Few people want to cut checks, lick stamps or sign invoices.
Every single business day, however, these same outdated activities are done countless times by many of the world’s finance and accounting professionals.
Despite the rise of digital transformation in finance and business operations, companies ranging from small- to medium-sized businesses (SMBs) with limited resources up to Fortune 500 enterprises still rely on legacy systems and paper-based processes.
The PYMNTS Intelligence report “Getting Paid: Digital Payments for Improving Cash Flow and Customer Experience” found that 75% of companies still use paper checks.
And it could be costing them more than they realize.
Read also: Unlocking the 3 Biggest Benefits of Automating Accounts Payable
While continuing to embrace and rely on traditional methods like paper checks and manual accounts payable (AP) and accounts receivable (AR) may appear cost-effective on the surface when compared to investing in digital innovation, the hidden costs can be substantial, affecting not only financial performance but also operational efficiency, security and scalability.
“Businesses are worried about the investment in terms of time and resources,” American Express Vice President of Marketing, Business Blueprint and Small Business Banking Brett Sussman told PYMNTS in August.
However, paper-based processes, particularly those involving checks, incur direct costs that include printing, mailing and processing. These costs, when accounting for labor, postage and handling, can compound quickly — particularly for businesses that process hundreds or thousands of payments monthly. The PYMNTS Intelligence report “Automating Accounts Payable for Cost Savings” found that 34% of businesses process more than 5,000 invoices per month.
In today’s fast-paced environment, checks have slower processing times compared to digital payment methods, leading to delays in clearing funds. This inefficiency can cause cash flow issues for businesses, forcing them to rely on costly lines of credit to bridge liquidity gaps.
The PYMNTS Intelligence report “Businesses at Risk: The High Cost of Manual AR Processes and What to Do About It” revealed that 59% of U.S. businesses link poor cash flow and forecasting to outdated manual AR methods.
“One change can affect three or four different parts of your business,” Priority Head of Commercial Court Toomey told PYMNTS in an interview posted Sept. 5. “There’s no need for a large manufacturer to have to send out 10,000 rebate checks to every individual retailer that’s selling the product on a quarterly basis when there is a much more efficient way to do so, as long as they work with it within their supplier network or their buyer network in order to implement that change.”
See also: 4 Questions for CFOs About AP and AR Automation
Paper-based methods require extensive manual handling. Employees must write, print, sign and mail checks, and recipients must manually deposit them. This creates a labor burden, particularly in AP and AR departments. The manual reconciliation of these payments also takes time, increasing the likelihood of errors that require additional labor to correct.

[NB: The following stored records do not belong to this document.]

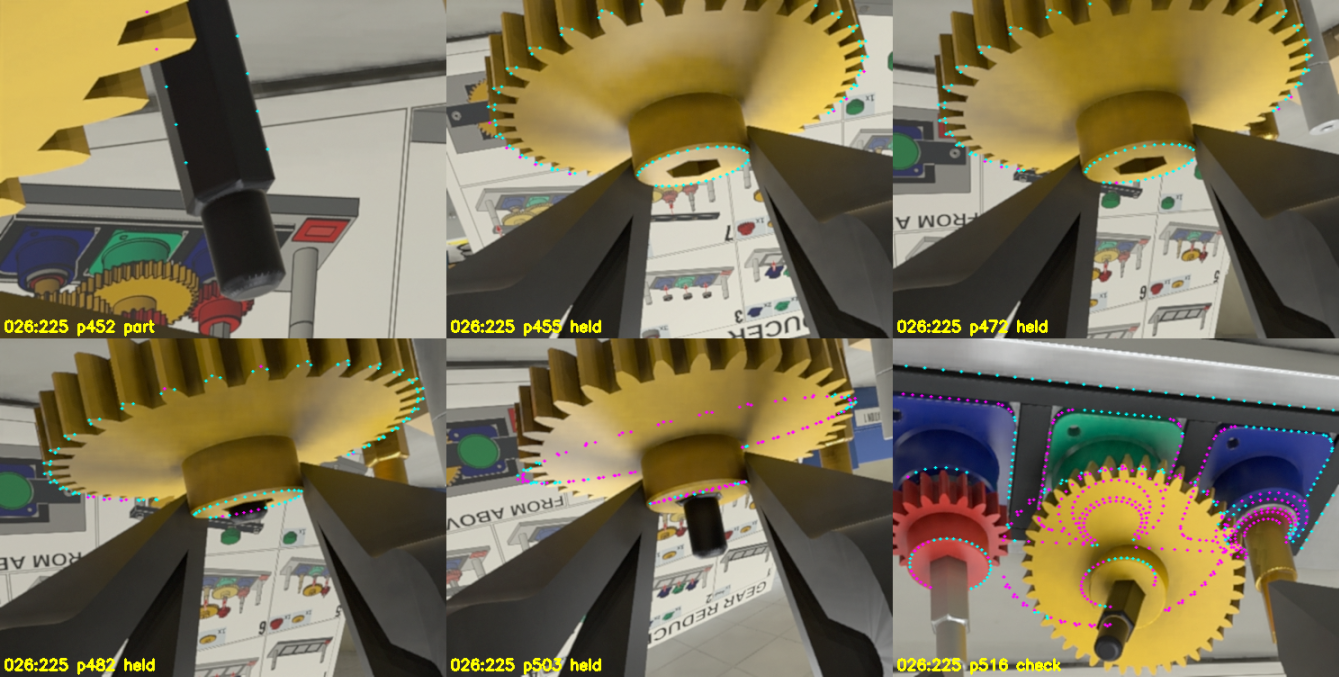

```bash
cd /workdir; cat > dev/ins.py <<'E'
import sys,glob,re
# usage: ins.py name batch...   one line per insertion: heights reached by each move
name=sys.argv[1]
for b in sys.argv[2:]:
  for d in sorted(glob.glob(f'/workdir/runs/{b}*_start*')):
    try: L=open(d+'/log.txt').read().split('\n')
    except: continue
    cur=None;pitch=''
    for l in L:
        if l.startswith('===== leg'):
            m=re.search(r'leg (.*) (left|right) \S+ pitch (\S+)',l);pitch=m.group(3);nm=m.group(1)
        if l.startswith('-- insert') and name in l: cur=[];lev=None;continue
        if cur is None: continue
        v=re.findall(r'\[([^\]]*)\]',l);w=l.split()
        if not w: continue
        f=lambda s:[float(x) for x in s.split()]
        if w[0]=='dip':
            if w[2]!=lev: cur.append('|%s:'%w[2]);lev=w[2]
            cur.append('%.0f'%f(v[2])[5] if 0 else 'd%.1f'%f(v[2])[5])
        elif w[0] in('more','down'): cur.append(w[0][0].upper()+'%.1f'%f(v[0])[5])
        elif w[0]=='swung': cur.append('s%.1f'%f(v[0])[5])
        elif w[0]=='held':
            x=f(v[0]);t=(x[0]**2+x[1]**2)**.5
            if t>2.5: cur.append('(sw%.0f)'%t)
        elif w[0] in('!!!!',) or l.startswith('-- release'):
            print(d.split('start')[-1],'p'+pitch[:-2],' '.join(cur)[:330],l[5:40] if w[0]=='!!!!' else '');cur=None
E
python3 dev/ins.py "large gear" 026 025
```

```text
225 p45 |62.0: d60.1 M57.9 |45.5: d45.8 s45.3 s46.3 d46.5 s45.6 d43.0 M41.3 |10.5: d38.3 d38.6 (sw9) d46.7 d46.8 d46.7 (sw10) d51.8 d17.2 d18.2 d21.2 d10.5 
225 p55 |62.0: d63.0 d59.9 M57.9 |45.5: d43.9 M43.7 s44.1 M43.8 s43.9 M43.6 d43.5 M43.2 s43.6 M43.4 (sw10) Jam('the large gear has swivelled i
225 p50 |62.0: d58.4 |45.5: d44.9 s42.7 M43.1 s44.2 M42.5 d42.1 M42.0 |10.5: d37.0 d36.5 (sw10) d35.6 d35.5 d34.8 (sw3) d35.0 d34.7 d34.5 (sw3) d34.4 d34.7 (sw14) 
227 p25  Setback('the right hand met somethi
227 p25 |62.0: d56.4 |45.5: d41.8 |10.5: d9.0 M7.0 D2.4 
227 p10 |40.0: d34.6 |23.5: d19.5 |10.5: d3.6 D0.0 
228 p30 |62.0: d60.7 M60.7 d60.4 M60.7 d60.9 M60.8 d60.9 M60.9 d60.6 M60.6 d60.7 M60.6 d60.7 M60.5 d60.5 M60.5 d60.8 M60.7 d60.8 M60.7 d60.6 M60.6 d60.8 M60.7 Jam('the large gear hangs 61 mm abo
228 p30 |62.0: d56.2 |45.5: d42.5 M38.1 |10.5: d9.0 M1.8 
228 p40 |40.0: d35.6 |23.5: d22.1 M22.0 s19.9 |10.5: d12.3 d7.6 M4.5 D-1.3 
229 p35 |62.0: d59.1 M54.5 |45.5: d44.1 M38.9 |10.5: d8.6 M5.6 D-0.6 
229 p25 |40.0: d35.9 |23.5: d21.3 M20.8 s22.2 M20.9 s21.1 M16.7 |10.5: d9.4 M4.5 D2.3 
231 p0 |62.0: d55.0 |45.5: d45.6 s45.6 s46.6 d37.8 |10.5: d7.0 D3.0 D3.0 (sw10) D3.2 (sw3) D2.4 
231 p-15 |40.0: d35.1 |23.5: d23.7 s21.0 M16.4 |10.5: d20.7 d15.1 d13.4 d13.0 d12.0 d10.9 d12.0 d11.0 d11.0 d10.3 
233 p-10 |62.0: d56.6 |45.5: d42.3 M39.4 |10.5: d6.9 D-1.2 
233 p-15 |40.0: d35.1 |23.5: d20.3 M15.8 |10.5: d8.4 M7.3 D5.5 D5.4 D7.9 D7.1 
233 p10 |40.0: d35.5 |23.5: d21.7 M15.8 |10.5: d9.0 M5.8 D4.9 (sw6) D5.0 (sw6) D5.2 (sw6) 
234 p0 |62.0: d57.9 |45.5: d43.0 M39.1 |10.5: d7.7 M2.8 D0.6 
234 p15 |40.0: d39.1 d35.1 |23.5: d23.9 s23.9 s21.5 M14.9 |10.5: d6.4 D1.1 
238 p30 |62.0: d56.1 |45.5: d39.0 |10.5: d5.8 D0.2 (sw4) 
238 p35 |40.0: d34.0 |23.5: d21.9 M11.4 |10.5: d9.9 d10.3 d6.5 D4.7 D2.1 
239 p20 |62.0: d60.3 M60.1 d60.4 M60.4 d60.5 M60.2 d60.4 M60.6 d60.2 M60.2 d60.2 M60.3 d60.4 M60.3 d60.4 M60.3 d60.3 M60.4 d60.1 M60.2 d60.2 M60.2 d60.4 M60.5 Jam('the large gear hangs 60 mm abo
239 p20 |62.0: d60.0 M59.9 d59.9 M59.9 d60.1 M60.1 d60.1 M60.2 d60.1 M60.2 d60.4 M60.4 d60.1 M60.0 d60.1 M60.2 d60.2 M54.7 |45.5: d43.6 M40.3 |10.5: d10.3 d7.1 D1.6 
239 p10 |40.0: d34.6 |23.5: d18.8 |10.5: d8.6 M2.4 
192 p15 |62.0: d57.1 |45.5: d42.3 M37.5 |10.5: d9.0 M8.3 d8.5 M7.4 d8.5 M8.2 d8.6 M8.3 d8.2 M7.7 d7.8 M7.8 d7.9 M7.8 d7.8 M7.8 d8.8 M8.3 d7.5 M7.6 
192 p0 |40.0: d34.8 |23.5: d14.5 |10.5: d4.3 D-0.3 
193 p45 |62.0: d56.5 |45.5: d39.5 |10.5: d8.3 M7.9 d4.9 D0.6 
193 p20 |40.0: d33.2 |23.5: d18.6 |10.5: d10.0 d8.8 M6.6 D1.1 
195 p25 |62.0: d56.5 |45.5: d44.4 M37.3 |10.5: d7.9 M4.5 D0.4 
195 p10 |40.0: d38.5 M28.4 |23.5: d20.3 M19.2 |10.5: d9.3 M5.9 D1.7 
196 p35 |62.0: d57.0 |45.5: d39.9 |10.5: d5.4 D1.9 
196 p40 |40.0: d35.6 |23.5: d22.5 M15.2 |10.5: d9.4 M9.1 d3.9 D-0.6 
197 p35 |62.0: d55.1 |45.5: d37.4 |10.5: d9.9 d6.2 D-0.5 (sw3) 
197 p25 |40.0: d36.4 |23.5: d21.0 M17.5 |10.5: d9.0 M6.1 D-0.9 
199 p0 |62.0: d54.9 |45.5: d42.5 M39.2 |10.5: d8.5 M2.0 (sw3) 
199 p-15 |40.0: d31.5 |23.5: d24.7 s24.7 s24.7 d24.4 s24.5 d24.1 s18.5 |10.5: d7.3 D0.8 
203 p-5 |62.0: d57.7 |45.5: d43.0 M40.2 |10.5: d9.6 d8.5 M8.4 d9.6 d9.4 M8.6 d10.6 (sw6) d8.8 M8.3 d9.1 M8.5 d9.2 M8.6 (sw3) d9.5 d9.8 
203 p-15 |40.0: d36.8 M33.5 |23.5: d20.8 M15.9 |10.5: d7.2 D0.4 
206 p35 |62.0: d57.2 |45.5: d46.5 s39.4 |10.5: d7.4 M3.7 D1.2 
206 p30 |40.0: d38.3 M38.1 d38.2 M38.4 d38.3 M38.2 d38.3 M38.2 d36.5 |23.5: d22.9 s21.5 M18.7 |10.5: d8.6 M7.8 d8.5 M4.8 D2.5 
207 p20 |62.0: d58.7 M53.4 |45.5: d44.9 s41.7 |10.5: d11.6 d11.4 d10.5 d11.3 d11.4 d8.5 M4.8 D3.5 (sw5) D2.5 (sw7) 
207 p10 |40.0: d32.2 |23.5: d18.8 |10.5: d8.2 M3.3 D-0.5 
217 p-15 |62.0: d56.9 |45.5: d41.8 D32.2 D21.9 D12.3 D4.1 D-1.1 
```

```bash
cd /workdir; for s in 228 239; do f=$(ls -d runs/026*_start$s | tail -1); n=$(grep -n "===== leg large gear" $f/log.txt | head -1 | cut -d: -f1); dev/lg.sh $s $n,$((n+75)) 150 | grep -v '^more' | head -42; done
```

Paper-based processes and check payments also make it difficult to access real-time financial data, as the manual steps involved cause delays in recording transactions. Without real-time visibility into financial operations, businesses struggle to make informed decisions, optimize cash flow or detect potential fraud. This lack of agility can hinder growth, particularly in dynamic markets.
“The inflexibility of traditional systems and platforms have prevented lots of companies from moving forward and keeping up,” Boost Payment Solutions Chief Operating Officer Illya Shell told PYMNTS in May.
At the same time, only 5% of small business owners have fully automated their AP and AR processes, even though doing so can provide them with the insights and growth opportunities they seek.
The PYMNTS Intelligence report “CFOs Eye Accounts Receivable as New Direction for AI Investments” found that 55% of chief financial officers representing middle-market businesses would be willing to pay 3% of the invoice amount to accept payments using a solution that automates invoice approval and payment.
Checks are also highly susceptible to fraud.
“If you cut out checks, you cut 60% of fraud right there,” Finexio founder and CEO Ernest Rolfson told PYMNTS in July.